En su caso, trabaja desde hace aproximadamente ocho años como profesora internacional de yoga, y tiene una amplia preparación. Al respecto, informó: “Hice distintos cursos, de Sri Sri Yoga, que es el que damos desde la Fundación, también de Hatha Yoga, y el año pasado empecé un instructorado de Ashtanga Yoga.
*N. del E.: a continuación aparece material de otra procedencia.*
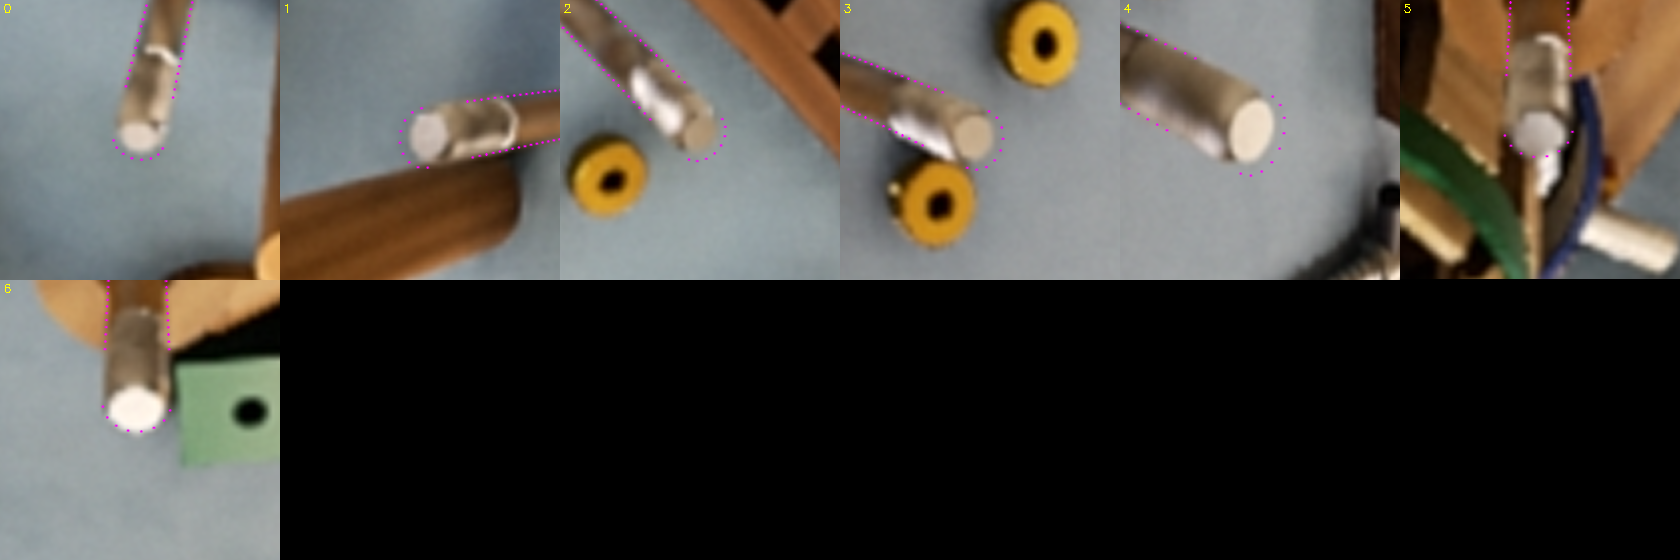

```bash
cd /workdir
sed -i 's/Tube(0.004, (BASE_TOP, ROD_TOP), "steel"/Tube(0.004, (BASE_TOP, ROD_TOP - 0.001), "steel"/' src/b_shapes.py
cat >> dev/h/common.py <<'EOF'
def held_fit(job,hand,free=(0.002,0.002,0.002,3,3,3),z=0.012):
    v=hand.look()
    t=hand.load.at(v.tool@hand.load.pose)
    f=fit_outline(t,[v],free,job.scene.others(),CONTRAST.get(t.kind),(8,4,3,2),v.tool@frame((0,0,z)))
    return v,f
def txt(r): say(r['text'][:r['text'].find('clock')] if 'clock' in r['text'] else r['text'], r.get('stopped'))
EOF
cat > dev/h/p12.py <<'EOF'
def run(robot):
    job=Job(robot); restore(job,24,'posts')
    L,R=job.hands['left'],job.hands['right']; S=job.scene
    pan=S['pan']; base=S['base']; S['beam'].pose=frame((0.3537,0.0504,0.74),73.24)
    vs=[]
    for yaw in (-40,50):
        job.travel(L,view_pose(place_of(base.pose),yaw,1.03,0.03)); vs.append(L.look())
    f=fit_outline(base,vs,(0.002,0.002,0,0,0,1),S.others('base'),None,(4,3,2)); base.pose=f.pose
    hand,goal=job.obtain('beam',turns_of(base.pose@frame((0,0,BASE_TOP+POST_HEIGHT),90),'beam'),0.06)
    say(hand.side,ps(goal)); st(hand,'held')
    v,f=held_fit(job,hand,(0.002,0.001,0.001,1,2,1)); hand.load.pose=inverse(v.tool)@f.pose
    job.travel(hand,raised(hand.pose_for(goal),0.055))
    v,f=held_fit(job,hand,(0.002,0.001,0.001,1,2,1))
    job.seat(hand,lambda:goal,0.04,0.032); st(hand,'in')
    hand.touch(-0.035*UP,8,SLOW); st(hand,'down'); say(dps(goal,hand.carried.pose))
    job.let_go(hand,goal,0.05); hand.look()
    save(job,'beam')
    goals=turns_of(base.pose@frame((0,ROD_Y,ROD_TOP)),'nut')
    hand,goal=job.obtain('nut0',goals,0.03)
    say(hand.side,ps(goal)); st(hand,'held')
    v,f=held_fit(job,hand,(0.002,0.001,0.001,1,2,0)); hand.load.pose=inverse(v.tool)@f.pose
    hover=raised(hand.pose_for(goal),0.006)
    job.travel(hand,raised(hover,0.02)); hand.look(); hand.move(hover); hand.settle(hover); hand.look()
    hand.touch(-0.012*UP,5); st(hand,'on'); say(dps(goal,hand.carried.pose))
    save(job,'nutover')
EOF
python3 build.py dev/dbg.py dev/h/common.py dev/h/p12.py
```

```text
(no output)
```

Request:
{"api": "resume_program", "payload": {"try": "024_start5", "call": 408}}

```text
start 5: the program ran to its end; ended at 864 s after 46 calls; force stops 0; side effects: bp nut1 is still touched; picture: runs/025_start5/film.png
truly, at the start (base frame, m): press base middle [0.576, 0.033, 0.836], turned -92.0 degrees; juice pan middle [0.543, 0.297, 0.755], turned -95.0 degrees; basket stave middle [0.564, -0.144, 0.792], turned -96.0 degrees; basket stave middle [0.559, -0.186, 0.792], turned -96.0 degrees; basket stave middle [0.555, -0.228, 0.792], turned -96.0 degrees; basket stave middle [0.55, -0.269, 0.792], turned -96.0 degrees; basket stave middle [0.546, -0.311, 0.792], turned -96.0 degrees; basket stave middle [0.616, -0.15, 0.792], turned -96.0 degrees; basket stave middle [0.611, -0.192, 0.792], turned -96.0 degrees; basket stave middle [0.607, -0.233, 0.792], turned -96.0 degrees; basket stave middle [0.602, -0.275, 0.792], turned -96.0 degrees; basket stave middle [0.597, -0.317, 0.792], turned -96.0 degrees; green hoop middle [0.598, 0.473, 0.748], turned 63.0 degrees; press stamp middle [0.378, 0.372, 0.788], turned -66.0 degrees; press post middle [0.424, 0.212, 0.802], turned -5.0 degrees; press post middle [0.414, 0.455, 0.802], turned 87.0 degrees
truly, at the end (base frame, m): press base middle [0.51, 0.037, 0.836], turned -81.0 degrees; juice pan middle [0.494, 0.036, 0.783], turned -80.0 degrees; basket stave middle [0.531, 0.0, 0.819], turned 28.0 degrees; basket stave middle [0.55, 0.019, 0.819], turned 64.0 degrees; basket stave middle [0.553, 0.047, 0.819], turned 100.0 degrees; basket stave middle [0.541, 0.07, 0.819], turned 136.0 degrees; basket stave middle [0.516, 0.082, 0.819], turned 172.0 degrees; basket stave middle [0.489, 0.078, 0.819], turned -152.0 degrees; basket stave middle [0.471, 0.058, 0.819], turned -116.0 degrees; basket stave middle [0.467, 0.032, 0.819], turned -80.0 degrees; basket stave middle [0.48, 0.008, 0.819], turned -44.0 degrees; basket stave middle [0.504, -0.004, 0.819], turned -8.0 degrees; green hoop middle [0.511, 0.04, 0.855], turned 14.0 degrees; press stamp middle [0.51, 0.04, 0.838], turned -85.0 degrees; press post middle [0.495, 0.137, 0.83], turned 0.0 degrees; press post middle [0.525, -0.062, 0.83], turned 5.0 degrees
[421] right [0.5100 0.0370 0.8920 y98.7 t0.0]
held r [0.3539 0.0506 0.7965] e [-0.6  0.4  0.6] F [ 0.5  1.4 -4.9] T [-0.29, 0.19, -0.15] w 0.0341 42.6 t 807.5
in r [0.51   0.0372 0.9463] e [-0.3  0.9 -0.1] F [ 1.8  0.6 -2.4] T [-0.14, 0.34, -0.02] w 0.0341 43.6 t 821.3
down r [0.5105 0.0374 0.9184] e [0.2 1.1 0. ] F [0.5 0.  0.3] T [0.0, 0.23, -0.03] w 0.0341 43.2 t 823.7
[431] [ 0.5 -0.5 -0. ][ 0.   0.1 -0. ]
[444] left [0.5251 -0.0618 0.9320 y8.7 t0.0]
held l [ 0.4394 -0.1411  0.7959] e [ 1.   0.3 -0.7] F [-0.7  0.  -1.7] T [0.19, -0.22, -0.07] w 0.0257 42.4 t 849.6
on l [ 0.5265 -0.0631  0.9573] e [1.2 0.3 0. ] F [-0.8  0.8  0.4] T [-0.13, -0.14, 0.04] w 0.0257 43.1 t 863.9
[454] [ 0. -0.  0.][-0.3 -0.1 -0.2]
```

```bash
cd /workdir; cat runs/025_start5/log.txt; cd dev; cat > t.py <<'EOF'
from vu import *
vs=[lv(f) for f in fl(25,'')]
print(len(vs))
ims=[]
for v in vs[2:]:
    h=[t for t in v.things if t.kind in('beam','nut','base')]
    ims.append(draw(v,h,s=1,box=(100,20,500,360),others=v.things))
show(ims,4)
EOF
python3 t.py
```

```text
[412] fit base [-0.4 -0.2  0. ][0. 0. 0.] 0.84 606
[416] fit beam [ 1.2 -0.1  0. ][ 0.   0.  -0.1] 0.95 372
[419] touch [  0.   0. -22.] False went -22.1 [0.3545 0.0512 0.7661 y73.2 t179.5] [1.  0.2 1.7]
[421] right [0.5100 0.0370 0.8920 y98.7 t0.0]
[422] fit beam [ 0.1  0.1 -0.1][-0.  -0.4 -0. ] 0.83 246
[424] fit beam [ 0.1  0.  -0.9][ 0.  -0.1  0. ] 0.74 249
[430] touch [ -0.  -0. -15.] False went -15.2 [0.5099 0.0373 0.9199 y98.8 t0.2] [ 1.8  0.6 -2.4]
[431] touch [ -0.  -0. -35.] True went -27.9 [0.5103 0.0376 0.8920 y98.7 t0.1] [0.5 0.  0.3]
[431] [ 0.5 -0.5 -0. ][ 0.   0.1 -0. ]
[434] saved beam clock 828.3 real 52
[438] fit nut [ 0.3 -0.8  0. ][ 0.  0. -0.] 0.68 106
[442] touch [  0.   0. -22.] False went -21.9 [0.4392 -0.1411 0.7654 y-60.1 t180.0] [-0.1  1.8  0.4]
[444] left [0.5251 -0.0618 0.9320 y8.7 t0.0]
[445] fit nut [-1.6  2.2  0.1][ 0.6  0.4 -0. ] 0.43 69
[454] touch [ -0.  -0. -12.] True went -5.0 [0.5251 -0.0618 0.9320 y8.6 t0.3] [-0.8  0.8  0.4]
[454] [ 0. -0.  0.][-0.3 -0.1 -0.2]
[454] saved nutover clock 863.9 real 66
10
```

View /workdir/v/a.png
Me gusta estar especializándome, y ahora asisto al profesorado internacional de yoga de El Arte de Vivir, ya no como alumna, sino como profesora”.

Por otra parte, aclaró: “Hay una visión occidental del yoga en que se lo muestra solamente como una sucesión de posturas, pero es una disciplina que tiene muchas acepciones y es muy amplia, con varias ramas. Una de ellas es el servicio desinteresado, estar estables, lograr la unión entre el cuerpo, la mente y la respiración. O sea que si uno en algún momento está al 100% haciendo algo, quiere decir que está en yoga. Como pasa con los niños, que están al 100% siempre, ellos son yoguis: respiran de una manera, viven sin ego, desinteresados, naturales”.

Para quienes deseen tomar sus clases, sostuvo que no hay requisitos previos, excepto “tener ganas de estar en paz”. Sobre esta cuestión, señaló: “Si bien es un color al que se lo asocia con la pureza, no es necesario vestirse de blanco para esta práctica; solo es necesario usar algo cómodo. Lo que recomiendo tener dos horas de ayuno previo, para aprovechar la respiración y las posturas; y no es indispensable tener colchoneta o yoga mat: se puede usar una mantita o con tener un espacio limpio es suficiente”.

“Tampoco es necesario tener conocimientos previos de yoga. Es mejor no saber nada antes, porque sino uno empieza a comparar y es bueno dejarse sorprender. Son muy completas las clases para todos: incluyen técnicas de respiración, posturas, meditación; uno se va una mente muy calma”, aseguró por último con simpatía, destacando los beneficios de una disciplina milenaria que ella elige compartir para ayudar: “Yo practico yoga y de salud estoy maravillosamente, nunca he tomado una aspirina y desde el trasplante estoy perfecta. Además, practico el ayurveda, hago mis ejercios de respiración, tomo tres litros de agua por día, y me rodeo de buena energía”, concluyó.